Mordsviecher
PROLOG
Diese verdammten Köter. Unnützes kläffendes Gschwerl. Da bringt man ihnen was zu Fressen, und die Viecher beißen einem den halben Arm ab. Sein rechter Arm sah aus wie durch den Fleischwolf gedreht. Eiterte, schmerzte. Alles nur wegen der Köter. Da lobte er sich seine Lieblinge. Stumm und elegant. Vor ein paar Tagen waren neue gekommen. Nachts natürlich. Die deutschen Behörden waren so unflexibel …
Ihre Gegenwart war ein Fest für ihn, das er regelrecht zelebrierte. Er sah sie an. Lange. Er würde umbauen müssen, ja, das würde er als Nächstes tun. Sie waren so schön.

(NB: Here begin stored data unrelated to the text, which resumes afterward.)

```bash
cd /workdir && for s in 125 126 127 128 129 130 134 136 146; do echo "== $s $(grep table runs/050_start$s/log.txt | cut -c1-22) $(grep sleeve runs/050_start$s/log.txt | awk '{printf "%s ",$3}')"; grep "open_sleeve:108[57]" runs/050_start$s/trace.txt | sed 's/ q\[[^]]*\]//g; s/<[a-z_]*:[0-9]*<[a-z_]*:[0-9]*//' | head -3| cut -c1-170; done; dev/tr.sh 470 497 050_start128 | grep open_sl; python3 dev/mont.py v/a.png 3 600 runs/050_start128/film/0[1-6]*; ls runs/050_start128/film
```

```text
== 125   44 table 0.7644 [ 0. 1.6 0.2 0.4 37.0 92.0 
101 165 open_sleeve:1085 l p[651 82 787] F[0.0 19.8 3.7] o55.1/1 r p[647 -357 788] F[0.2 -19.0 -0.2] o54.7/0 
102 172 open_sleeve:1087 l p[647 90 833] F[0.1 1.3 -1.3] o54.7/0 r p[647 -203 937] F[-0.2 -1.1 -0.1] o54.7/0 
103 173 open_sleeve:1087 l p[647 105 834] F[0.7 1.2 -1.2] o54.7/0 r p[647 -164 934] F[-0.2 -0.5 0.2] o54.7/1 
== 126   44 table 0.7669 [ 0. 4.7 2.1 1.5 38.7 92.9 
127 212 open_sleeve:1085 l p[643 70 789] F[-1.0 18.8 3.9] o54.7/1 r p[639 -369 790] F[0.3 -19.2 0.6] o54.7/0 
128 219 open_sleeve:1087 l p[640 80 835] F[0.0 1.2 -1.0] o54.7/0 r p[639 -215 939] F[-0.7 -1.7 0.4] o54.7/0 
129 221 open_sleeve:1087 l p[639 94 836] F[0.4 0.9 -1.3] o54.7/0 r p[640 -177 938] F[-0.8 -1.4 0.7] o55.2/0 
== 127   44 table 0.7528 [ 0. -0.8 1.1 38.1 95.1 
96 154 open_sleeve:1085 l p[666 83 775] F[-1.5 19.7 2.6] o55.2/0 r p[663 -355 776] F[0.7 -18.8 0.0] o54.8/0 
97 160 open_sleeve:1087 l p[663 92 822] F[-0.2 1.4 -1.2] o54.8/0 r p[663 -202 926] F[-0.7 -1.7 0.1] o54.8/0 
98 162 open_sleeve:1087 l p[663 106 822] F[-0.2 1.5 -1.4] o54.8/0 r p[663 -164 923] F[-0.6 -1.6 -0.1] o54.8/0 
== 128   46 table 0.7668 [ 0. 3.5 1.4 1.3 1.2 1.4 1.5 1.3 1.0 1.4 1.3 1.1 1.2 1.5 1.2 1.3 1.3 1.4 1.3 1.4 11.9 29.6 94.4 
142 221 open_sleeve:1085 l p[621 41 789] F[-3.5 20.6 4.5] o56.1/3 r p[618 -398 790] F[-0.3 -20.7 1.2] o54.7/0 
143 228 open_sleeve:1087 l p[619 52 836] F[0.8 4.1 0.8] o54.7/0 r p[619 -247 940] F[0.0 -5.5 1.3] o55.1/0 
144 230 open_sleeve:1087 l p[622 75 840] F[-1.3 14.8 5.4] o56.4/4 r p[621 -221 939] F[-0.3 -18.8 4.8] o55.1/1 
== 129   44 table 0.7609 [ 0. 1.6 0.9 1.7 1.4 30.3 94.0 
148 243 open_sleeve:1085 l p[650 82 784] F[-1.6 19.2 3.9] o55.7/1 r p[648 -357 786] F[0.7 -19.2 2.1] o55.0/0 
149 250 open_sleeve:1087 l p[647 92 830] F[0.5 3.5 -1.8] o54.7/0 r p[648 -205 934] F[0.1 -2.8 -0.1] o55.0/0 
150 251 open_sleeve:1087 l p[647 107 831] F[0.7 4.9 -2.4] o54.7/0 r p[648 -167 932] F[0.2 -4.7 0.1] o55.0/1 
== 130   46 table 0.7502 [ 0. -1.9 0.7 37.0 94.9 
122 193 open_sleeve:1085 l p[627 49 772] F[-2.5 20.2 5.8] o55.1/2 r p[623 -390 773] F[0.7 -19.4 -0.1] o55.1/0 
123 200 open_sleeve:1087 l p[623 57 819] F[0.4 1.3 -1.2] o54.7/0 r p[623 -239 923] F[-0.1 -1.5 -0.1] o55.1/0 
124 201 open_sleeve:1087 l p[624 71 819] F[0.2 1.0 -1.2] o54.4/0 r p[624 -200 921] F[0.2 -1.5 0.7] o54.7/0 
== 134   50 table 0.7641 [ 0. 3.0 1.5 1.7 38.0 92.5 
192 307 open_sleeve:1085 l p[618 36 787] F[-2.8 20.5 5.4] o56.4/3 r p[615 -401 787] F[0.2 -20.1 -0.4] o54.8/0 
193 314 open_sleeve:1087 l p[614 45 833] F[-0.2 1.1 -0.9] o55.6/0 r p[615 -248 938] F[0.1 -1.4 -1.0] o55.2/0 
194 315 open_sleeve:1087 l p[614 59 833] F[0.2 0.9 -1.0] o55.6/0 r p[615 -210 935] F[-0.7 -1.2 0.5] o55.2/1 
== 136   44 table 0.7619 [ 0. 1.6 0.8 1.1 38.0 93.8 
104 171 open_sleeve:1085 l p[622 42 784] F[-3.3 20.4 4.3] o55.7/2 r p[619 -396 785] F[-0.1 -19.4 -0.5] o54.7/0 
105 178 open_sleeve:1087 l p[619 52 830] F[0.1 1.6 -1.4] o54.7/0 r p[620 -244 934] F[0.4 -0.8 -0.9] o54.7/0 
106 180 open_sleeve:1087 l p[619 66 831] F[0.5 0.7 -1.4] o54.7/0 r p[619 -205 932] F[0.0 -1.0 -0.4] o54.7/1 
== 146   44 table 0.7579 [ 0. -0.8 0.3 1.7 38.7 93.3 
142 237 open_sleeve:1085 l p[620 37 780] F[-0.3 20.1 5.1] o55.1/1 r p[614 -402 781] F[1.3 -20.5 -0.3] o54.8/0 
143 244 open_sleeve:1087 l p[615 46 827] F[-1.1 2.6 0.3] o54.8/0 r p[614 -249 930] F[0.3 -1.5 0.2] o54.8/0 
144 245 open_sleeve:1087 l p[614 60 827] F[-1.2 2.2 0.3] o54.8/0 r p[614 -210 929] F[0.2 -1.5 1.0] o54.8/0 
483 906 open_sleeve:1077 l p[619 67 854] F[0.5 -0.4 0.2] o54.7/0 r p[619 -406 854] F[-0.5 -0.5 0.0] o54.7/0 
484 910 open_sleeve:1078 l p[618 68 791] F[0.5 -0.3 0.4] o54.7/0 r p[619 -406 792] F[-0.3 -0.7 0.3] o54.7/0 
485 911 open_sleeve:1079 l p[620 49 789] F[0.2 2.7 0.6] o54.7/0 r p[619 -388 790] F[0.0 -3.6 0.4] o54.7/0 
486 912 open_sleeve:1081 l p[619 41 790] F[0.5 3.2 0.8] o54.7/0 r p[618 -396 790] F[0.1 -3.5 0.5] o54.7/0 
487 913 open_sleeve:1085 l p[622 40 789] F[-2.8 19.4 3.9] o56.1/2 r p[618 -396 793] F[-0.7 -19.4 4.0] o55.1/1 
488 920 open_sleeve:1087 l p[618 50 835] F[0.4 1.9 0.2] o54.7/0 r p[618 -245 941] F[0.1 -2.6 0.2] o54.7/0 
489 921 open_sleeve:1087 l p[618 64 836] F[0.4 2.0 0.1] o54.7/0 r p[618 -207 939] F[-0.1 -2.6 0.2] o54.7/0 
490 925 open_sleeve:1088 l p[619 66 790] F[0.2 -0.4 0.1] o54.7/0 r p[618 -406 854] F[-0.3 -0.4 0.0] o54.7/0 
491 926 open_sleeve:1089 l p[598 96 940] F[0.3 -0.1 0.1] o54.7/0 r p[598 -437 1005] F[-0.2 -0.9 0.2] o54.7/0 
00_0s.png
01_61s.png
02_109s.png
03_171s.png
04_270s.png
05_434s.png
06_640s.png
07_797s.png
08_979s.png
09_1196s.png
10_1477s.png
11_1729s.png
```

Er nahm die rasche Bewegung kaum wahr. Sie kam aus dem Nichts. Wieder schmerzte sein Arm. Stärker. Anders diesmal. Er riss an dem Verband, der längst schon in Fetzen hing, doch sein linker Arm gehorchte ihm nicht, erlahmte auf einmal. Da ahnte er etwas, wollte loslaufen und sackte im nächsten Raum zusammen. Dachte dabei an einen Boxkampf von Klitschko gegen irgendwen, der – kaum hatte er begonnen – wieder zu Ende gewesen war.
Er mochte Boxen. Boxen war männlich. Kraftvoll und gewaltig. Und es ging ums Bluffen, um große Worte und große Gesten. Es ging darum, sich nicht in die Karten schauen zu lassen. Das hatte auch er immer vermieden. Er hatte die Karten in der Hand behalten, das Ass stets im Ärmel gehabt. Die Welt war so leicht zu manipulieren. Die Menschen waren so gutgläubig. Sie bettelten doch fast darum, betrogen zu werden.
Nun aber war er bewegungslos. Das letzte Ass war ihm abhandengekommen. Er lag am Boden, wie festgenagelt. Aber sein Gehirn gab immer noch Botenstoffe ab. Es dachte. Es fühlte. Es lehnte sich auf. Angst und Panik fluteten ein. Er hätte schreien wollen, aber kein Laut kam aus seiner Kehle. Er starrte zu den Heizungsrohren an der Decke und hörte die Kläffer da drüben. Deutlich hörte er sie. Gefangen in seinem Körper.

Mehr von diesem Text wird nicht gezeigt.